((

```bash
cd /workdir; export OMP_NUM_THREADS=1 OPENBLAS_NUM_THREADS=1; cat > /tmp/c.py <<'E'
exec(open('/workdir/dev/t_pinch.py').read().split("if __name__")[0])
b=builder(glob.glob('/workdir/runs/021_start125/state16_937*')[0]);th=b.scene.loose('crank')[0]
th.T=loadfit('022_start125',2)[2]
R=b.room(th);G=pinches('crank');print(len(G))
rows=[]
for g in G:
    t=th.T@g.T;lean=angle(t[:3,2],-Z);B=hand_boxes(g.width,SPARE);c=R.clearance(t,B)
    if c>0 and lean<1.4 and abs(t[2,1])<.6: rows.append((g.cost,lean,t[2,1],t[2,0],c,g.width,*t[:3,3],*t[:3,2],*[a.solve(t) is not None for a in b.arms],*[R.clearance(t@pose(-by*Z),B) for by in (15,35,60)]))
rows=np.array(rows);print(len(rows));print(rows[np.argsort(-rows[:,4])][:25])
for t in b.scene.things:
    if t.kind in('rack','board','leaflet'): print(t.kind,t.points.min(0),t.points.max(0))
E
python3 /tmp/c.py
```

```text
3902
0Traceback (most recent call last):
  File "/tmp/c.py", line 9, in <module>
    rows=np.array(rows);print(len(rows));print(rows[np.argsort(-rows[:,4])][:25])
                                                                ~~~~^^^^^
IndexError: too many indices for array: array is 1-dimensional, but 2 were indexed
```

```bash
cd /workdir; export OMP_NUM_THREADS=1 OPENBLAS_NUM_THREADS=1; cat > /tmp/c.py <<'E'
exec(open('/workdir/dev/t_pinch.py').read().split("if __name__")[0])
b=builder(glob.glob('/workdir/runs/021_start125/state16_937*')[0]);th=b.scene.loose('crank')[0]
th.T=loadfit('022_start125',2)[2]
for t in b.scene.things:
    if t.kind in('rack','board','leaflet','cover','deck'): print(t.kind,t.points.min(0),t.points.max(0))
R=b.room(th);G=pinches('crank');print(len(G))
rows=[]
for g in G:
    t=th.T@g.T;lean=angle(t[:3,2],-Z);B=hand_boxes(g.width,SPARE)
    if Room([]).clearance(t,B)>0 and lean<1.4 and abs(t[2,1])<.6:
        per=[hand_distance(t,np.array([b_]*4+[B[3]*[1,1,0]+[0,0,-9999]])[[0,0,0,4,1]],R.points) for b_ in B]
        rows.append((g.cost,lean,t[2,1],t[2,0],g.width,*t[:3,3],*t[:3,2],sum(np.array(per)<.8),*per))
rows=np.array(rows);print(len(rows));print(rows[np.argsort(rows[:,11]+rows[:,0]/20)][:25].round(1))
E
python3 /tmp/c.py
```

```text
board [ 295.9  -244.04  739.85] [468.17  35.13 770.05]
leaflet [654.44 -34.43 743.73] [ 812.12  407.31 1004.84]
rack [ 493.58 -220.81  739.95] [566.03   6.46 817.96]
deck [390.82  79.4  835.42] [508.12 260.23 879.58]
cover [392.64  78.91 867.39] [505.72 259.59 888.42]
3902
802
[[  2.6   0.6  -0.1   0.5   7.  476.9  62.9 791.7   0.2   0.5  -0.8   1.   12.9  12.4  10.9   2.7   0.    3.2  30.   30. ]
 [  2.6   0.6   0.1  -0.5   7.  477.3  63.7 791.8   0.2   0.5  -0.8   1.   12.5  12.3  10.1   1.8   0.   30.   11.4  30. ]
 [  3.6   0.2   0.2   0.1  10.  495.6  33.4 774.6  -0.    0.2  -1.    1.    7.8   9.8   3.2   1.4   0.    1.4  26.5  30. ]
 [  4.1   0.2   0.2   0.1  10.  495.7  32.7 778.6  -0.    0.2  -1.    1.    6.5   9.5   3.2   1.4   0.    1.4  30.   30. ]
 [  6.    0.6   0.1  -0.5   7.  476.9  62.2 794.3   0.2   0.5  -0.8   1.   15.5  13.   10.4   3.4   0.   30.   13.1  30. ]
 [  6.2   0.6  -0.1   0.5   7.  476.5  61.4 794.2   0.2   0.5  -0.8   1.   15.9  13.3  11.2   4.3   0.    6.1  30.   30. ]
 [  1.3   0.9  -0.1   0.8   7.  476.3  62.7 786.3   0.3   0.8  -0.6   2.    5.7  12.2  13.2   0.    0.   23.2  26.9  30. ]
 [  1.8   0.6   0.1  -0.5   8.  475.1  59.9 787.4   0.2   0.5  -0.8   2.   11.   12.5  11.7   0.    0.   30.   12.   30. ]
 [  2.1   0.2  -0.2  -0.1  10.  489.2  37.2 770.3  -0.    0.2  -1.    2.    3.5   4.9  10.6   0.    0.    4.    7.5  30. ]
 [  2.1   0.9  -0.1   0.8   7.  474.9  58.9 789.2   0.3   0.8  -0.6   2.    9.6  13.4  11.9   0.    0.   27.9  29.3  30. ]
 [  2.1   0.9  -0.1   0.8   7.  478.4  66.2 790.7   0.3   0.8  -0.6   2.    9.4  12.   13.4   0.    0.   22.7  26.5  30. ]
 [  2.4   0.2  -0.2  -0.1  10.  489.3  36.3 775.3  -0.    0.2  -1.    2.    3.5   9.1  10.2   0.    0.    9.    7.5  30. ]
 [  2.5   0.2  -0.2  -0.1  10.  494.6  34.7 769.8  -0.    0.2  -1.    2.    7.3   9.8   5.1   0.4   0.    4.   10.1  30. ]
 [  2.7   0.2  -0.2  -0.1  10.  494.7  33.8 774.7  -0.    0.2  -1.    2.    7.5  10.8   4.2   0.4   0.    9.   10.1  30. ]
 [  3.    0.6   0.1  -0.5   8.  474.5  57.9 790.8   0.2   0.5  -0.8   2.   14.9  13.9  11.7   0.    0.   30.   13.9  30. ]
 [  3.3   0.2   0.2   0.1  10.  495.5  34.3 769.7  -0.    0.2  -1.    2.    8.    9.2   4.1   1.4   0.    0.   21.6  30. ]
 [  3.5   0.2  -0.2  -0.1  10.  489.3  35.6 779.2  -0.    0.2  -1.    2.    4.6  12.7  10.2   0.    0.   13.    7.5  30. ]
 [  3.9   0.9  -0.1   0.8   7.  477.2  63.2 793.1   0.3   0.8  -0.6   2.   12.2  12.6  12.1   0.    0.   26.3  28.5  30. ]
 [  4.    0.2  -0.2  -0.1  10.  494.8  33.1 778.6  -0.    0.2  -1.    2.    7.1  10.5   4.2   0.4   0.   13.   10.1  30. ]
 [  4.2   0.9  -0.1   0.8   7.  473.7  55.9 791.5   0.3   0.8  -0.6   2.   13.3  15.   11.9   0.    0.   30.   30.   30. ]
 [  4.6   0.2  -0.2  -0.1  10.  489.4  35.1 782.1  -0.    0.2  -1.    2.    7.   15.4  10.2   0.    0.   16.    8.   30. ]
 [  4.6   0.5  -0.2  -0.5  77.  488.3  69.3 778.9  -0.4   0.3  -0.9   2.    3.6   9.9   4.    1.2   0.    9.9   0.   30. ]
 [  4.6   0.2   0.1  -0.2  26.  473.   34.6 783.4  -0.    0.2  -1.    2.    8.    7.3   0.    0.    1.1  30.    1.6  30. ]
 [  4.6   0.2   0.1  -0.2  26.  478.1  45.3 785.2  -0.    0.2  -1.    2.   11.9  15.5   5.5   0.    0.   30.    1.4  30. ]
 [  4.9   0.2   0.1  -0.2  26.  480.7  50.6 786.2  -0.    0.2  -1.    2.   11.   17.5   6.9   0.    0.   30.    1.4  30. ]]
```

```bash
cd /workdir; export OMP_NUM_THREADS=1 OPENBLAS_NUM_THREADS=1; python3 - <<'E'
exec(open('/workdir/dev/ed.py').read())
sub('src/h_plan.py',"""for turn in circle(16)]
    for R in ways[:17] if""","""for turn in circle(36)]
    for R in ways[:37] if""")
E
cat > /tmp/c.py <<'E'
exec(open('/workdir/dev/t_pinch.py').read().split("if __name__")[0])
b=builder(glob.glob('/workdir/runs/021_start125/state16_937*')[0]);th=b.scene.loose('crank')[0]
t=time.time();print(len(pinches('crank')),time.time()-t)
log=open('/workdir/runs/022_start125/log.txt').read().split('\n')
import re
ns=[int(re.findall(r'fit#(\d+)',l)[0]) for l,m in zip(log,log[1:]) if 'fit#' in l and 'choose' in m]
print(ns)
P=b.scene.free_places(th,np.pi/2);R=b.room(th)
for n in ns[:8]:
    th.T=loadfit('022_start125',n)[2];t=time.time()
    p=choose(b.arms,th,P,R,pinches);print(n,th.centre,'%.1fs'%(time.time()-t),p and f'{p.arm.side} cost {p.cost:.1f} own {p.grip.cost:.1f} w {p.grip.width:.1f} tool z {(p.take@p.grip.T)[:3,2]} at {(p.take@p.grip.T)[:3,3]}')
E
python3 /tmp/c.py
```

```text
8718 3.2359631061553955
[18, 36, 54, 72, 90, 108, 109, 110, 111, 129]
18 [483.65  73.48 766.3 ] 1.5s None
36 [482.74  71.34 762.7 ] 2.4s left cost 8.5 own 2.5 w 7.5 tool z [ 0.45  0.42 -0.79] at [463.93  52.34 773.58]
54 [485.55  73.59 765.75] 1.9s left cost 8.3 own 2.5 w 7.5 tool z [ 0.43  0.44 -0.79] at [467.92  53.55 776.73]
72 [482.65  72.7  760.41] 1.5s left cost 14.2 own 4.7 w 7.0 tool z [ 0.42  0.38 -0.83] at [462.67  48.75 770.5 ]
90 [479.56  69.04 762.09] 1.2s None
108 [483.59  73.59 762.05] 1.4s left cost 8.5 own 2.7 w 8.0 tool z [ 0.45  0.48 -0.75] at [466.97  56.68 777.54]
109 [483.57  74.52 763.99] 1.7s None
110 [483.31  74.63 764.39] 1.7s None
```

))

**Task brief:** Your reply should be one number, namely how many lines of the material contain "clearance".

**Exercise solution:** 3